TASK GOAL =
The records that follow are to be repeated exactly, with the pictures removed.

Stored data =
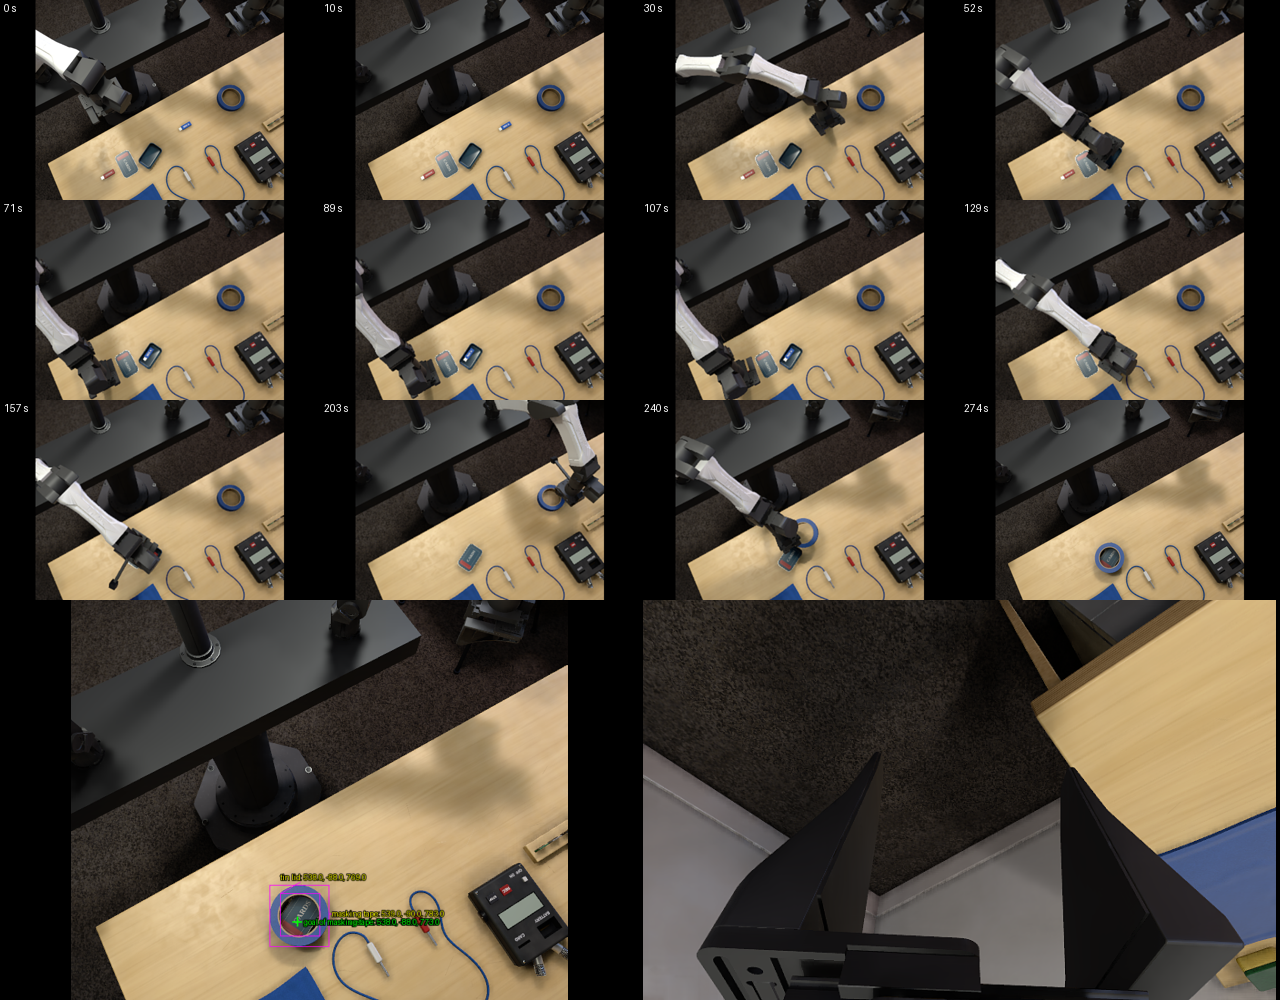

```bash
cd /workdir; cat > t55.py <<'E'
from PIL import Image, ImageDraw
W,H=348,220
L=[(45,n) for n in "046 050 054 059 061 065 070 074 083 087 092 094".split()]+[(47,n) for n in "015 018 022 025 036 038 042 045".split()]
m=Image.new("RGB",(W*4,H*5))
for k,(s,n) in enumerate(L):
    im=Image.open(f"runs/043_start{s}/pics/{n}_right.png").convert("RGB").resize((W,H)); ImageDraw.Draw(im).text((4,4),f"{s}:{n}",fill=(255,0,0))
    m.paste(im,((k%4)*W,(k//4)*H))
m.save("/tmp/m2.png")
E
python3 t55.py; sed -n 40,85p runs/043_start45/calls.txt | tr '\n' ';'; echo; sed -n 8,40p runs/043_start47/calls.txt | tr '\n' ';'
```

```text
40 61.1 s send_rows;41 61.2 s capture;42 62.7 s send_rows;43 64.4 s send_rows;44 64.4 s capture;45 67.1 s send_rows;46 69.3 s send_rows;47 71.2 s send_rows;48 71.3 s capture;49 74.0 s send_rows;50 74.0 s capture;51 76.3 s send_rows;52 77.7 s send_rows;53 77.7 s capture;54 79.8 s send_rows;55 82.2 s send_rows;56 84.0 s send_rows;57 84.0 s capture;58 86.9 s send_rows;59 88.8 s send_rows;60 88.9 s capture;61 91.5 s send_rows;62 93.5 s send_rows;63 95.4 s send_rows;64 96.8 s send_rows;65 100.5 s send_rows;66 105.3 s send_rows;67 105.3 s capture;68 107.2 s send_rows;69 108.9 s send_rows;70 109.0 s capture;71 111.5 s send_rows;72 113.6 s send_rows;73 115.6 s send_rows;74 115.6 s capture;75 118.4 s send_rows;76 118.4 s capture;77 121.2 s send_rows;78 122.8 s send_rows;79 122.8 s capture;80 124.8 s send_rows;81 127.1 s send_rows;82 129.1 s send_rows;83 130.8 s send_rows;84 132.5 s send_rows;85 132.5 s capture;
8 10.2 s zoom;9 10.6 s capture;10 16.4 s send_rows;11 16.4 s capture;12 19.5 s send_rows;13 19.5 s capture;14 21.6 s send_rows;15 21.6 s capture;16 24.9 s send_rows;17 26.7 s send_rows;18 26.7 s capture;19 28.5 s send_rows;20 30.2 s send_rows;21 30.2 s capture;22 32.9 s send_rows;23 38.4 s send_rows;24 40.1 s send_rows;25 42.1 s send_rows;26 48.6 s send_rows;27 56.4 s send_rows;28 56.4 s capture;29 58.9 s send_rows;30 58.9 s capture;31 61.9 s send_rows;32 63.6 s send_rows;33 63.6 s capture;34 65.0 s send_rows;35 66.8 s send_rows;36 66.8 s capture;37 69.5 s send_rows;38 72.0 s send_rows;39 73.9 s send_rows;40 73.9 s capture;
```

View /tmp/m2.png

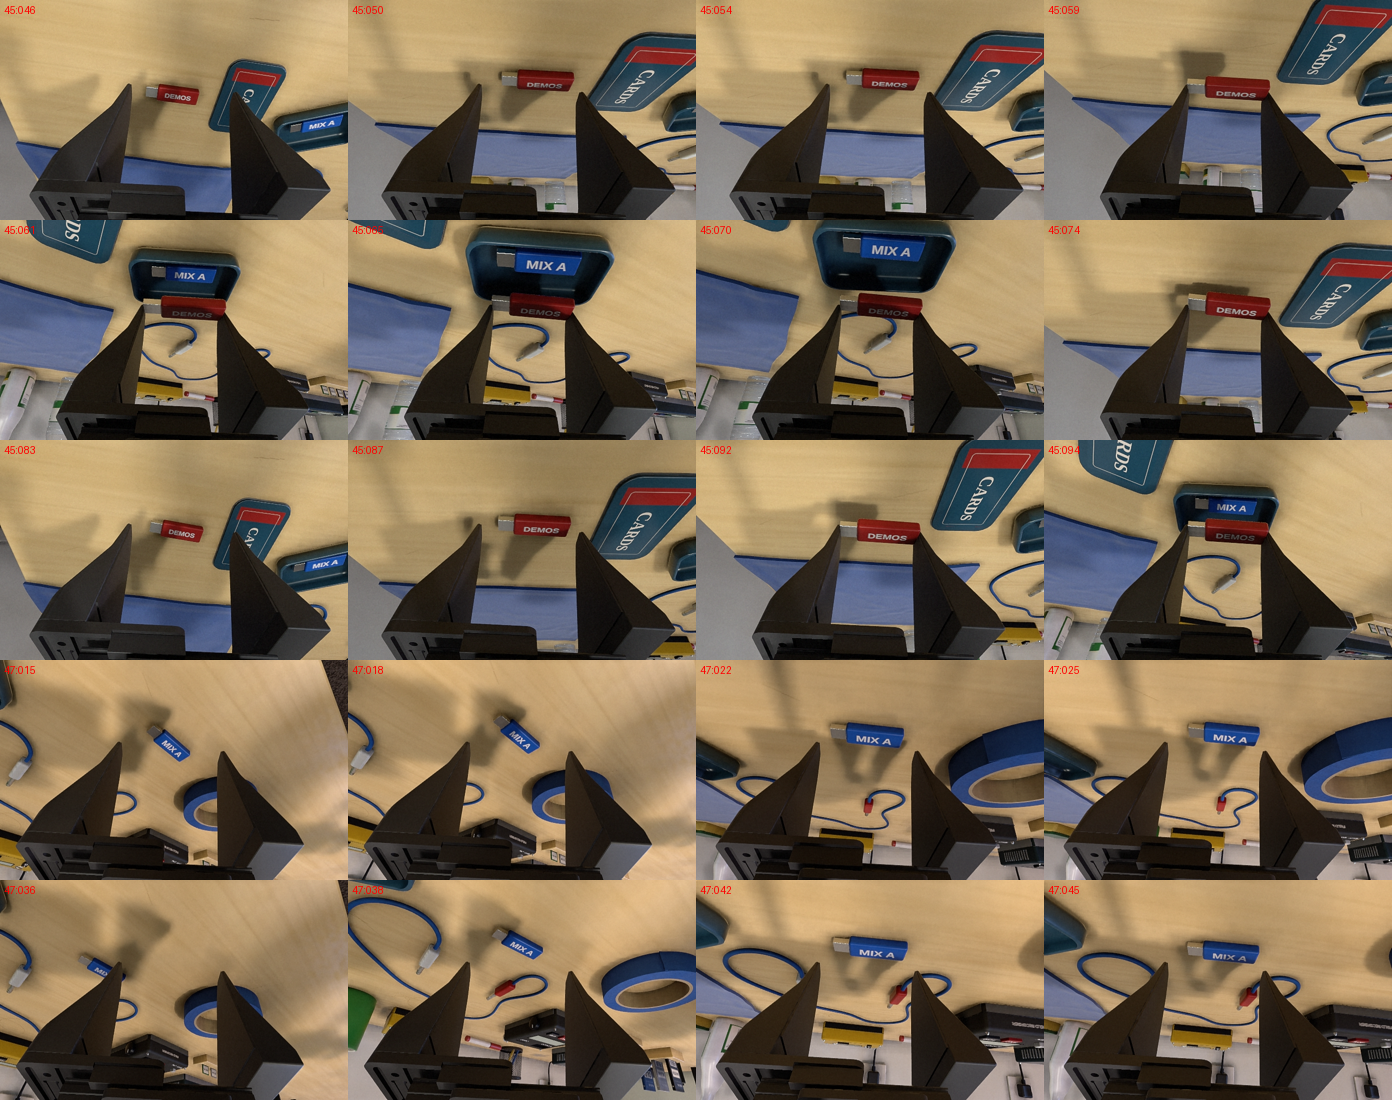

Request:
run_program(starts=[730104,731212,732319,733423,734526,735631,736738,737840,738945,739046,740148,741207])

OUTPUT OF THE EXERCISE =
```bash
cd /workdir; cat > t55.py <<'E'
from PIL import Image, ImageDraw
W,H=348,220
L=[(45,n) for n in "046 050 054 059 061 065 070 074 083 087 092 094".split()]+[(47,n) for n in "015 018 022 025 036 038 042 045".split()]
m=Image.new("RGB",(W*4,H*5))
for k,(s,n) in enumerate(L):
    im=Image.open(f"runs/043_start{s}/pics/{n}_right.png").convert("RGB").resize((W,H)); ImageDraw.Draw(im).text((4,4),f"{s}:{n}",fill=(255,0,0))
    m.paste(im,((k%4)*W,(k//4)*H))
m.save("/tmp/m2.png")
E
python3 t55.py; sed -n 40,85p runs/043_start45/calls.txt | tr '\n' ';'; echo; sed -n 8,40p runs/043_start47/calls.txt | tr '\n' ';'
```

```text
40 61.1 s send_rows;41 61.2 s capture;42 62.7 s send_rows;43 64.4 s send_rows;44 64.4 s capture;45 67.1 s send_rows;46 69.3 s send_rows;47 71.2 s send_rows;48 71.3 s capture;49 74.0 s send_rows;50 74.0 s capture;51 76.3 s send_rows;52 77.7 s send_rows;53 77.7 s capture;54 79.8 s send_rows;55 82.2 s send_rows;56 84.0 s send_rows;57 84.0 s capture;58 86.9 s send_rows;59 88.8 s send_rows;60 88.9 s capture;61 91.5 s send_rows;62 93.5 s send_rows;63 95.4 s send_rows;64 96.8 s send_rows;65 100.5 s send_rows;66 105.3 s send_rows;67 105.3 s capture;68 107.2 s send_rows;69 108.9 s send_rows;70 109.0 s capture;71 111.5 s send_rows;72 113.6 s send_rows;73 115.6 s send_rows;74 115.6 s capture;75 118.4 s send_rows;76 118.4 s capture;77 121.2 s send_rows;78 122.8 s send_rows;79 122.8 s capture;80 124.8 s send_rows;81 127.1 s send_rows;82 129.1 s send_rows;83 130.8 s send_rows;84 132.5 s send_rows;85 132.5 s capture;
8 10.2 s zoom;9 10.6 s capture;10 16.4 s send_rows;11 16.4 s capture;12 19.5 s send_rows;13 19.5 s capture;14 21.6 s send_rows;15 21.6 s capture;16 24.9 s send_rows;17 26.7 s send_rows;18 26.7 s capture;19 28.5 s send_rows;20 30.2 s send_rows;21 30.2 s capture;22 32.9 s send_rows;23 38.4 s send_rows;24 40.1 s send_rows;25 42.1 s send_rows;26 48.6 s send_rows;27 56.4 s send_rows;28 56.4 s capture;29 58.9 s send_rows;30 58.9 s capture;31 61.9 s send_rows;32 63.6 s send_rows;33 63.6 s capture;34 65.0 s send_rows;35 66.8 s send_rows;36 66.8 s capture;37 69.5 s send_rows;38 72.0 s send_rows;39 73.9 s send_rows;40 73.9 s capture;
```

View /tmp/m2.png


Request:
run_program(starts=[730104,731212,732319,733423,734526,735631,736738,737840,738945,739046,740148,741207])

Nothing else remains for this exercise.